I spend the next 13 hours wandering around Tokyo. Imperial Palace. The bar at the Palace hotel where martini olives are skewered with solid gold toothpicks. Omotesando Koffee, where a single barista makes one drink at a time out of the basement of his home. Tokyo Tower, a horrible tourist trap out of TomorrowLand. Roppongi Hills, home of McDonald’s, Forever 21 and Zara.

After 13 hours, I have finally worked off the ramen and find myself pretty lost. I see a street that looks particularly inviting and I walk down it.

And then I begin to laugh because I realize that I have accidentally walked home.

I had picked a direction in the morning and committed to it and something brought me right back to where I started.

I guess what I realized today is that “home” is a relative term. I may feel displaced and almost like an invader here, but this is my home, at least for now. And there is great pleasure in feeling like you belong somewhere, even if you don’t.

The Widow and the Widower

The first thing I noticed when I walked into Zojoji Temple in Minato was a sign that requested “no photography.”

Right away I knew that this moment, unlike many others, was going to live solely in my brain and die with me when I die. The impermanence of memories like this actually help turn them into living, breathing, ever-changing entities, and when I am old I will look to my left on my porch and tell someone I love this story, and it will likely have changed dramatically by then. But nonetheless, I will take her by the hand and I will tell her about the memorial service at Zojoji..

Chanting is immediately hypnotic to me. Gold Buddhas, prestine wooden floors, and the smell of incense. I drop a few hundred yen into a box and an elderly woman smiles at me, some of the first moments of warmth I’ve felt in this very private country.

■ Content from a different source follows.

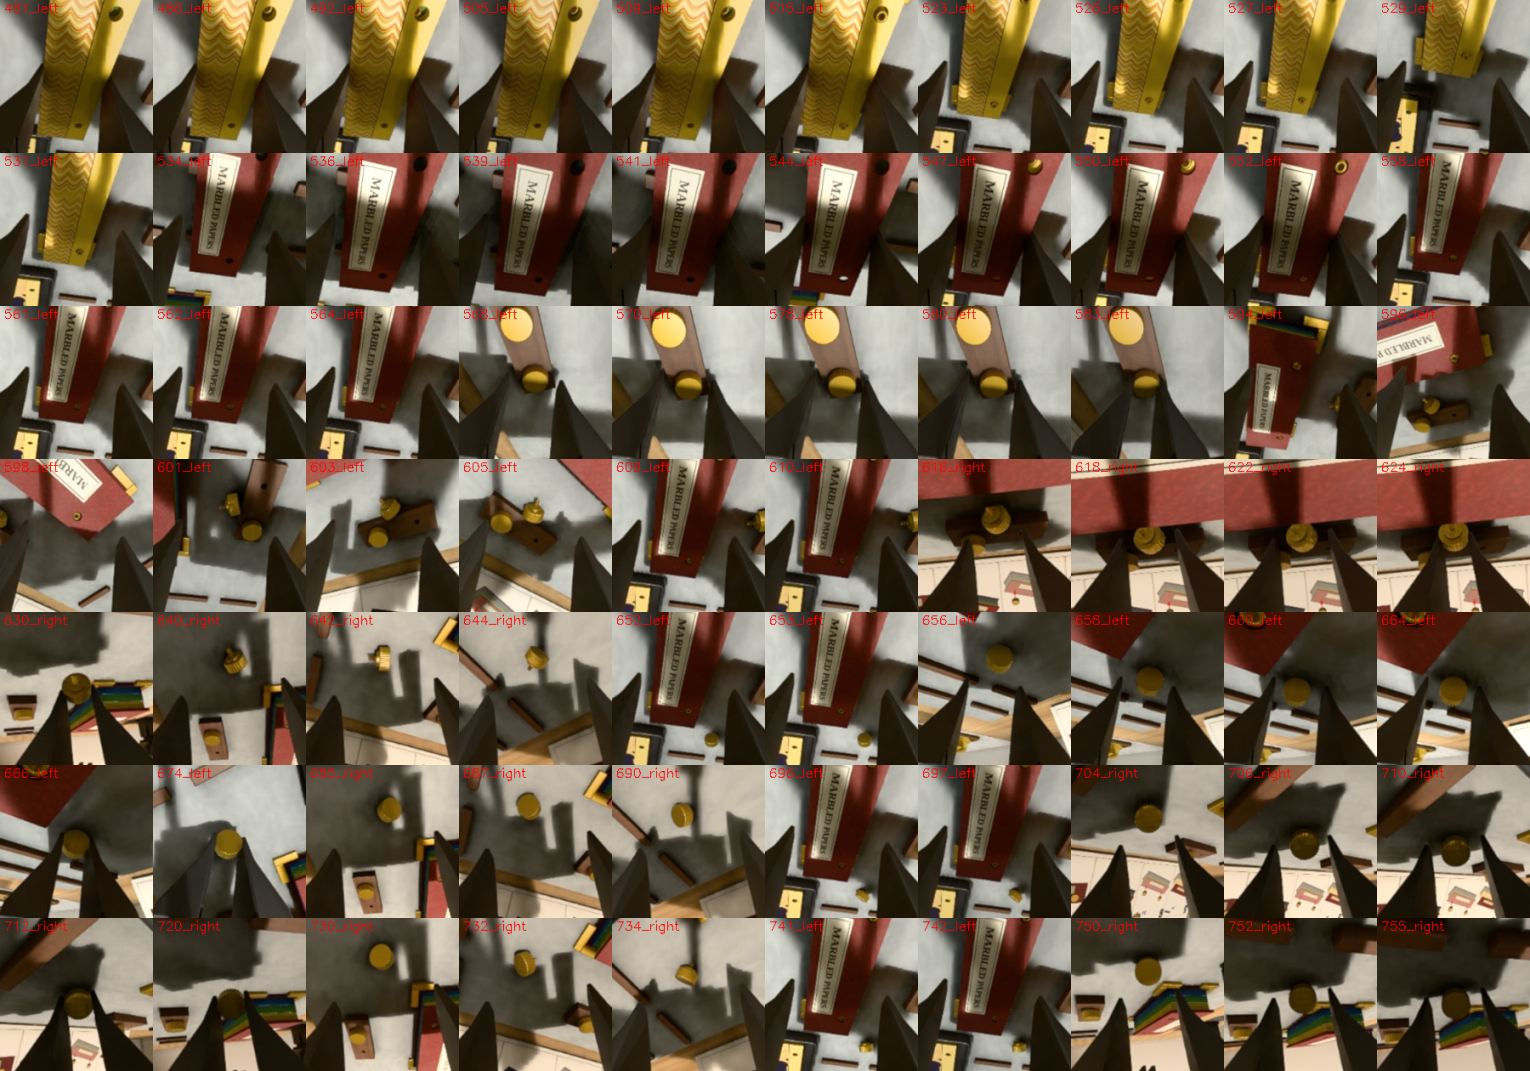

She walks over, sensing my disorientation and grabs my wrist, lowering my hand into a bowl of wood chips. I grab some and, with her help, drop them into a glowing red bowl of stones. Smoke comes up immediately and she waves her hands to move the smoke to my body. Cleansed and purified, I am now welcome. She bows and walks away.

I follow the sound of chanting and see a monk, facing the wall behind him. Draped in blue, he bangs a drum repeatedly, and perfectly on time. He chants along. Hmm. Drum. Hmm. Drum. An endless circular stream of liquid noise washing over the room, pummeling me into submission, stripping me of any thoughts. These chants enter your head and take over. That’s the point, I guess.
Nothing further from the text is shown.